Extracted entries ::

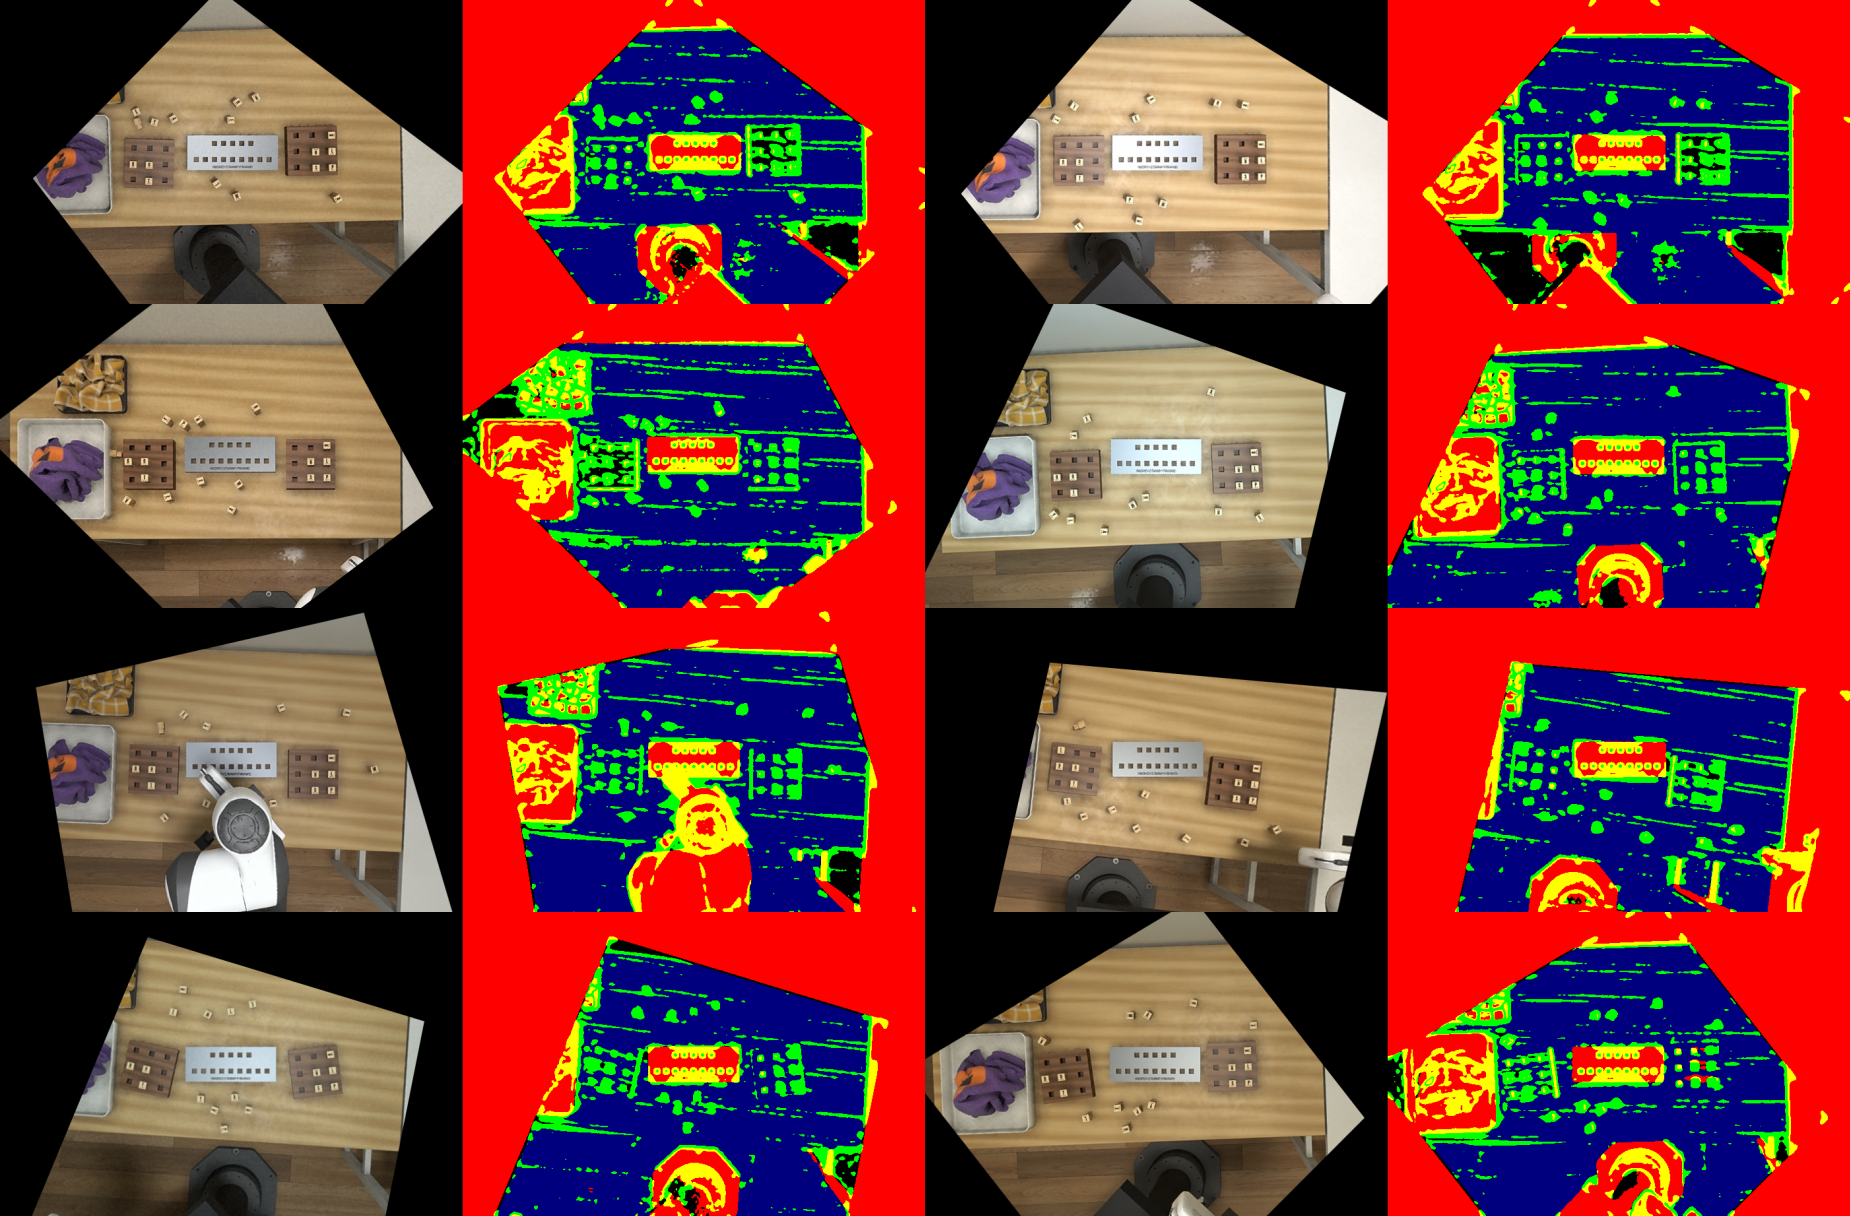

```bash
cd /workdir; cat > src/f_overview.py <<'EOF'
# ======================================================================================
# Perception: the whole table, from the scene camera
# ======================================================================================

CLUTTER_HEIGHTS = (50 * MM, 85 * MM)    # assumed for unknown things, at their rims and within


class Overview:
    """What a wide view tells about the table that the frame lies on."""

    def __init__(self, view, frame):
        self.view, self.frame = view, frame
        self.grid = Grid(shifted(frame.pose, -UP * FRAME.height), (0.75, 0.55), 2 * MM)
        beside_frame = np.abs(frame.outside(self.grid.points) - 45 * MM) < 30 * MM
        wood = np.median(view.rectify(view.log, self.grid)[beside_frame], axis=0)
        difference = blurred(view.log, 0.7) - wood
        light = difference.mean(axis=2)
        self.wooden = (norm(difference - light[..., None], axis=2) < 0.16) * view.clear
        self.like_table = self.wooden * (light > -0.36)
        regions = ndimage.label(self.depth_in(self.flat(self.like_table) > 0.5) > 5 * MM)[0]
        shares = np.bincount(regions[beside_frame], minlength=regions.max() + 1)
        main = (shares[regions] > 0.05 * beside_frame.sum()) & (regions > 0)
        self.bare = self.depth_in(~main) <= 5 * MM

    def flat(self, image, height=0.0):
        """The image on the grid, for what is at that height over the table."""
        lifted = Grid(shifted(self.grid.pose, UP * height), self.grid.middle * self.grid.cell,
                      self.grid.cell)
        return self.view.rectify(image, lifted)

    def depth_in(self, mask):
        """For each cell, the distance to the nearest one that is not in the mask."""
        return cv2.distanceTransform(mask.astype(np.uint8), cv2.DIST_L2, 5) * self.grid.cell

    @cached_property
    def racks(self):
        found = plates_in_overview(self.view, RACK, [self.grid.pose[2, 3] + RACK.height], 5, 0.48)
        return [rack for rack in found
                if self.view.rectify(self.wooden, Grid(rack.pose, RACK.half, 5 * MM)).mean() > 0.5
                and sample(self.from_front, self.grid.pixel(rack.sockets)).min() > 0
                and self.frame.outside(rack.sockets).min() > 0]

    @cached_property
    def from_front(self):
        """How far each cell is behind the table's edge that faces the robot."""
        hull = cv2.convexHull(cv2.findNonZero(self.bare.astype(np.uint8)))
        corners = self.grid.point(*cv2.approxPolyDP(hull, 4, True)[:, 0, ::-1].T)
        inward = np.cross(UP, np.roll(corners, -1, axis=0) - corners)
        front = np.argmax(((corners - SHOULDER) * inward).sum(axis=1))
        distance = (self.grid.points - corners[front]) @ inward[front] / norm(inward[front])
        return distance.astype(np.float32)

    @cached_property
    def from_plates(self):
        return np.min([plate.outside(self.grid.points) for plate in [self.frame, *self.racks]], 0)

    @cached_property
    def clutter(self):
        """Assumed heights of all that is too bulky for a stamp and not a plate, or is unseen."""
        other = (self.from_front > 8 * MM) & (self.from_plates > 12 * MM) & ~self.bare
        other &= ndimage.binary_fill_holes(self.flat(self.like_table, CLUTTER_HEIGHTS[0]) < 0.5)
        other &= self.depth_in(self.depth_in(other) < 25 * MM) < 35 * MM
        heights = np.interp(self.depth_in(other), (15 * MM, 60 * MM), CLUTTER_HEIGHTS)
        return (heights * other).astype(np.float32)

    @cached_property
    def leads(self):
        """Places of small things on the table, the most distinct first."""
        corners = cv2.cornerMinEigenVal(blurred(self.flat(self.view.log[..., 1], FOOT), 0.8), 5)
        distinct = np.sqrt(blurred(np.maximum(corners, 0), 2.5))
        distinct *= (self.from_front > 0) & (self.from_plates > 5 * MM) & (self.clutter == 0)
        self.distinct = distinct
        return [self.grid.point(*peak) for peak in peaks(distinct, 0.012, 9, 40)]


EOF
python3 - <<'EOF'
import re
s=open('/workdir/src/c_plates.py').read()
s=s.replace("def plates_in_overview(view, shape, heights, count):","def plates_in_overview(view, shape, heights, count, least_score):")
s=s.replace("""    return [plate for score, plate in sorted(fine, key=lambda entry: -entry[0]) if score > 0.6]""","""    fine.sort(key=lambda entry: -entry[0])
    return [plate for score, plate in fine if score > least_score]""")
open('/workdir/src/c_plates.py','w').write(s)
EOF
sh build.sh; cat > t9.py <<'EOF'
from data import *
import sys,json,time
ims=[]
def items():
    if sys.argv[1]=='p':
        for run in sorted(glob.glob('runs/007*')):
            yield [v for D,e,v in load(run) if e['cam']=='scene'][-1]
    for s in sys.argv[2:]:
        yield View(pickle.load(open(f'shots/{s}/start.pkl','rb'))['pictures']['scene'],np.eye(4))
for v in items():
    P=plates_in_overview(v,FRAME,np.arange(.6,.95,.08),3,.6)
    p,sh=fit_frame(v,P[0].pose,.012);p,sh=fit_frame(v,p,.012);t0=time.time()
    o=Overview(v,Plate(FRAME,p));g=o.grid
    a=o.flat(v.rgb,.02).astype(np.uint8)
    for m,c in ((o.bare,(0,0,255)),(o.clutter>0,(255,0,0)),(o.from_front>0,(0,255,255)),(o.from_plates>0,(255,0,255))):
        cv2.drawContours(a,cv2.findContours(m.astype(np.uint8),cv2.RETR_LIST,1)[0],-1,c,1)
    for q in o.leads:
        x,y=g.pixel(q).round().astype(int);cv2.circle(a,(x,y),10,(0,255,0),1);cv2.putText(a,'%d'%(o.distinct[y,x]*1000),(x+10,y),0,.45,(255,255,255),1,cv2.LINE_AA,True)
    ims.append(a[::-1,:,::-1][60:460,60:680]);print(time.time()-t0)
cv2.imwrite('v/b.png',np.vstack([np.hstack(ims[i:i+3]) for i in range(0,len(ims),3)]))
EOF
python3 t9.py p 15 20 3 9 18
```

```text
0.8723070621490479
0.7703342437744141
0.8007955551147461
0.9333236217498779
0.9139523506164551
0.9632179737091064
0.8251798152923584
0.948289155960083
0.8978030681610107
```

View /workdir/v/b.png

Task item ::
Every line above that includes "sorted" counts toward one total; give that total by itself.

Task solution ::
2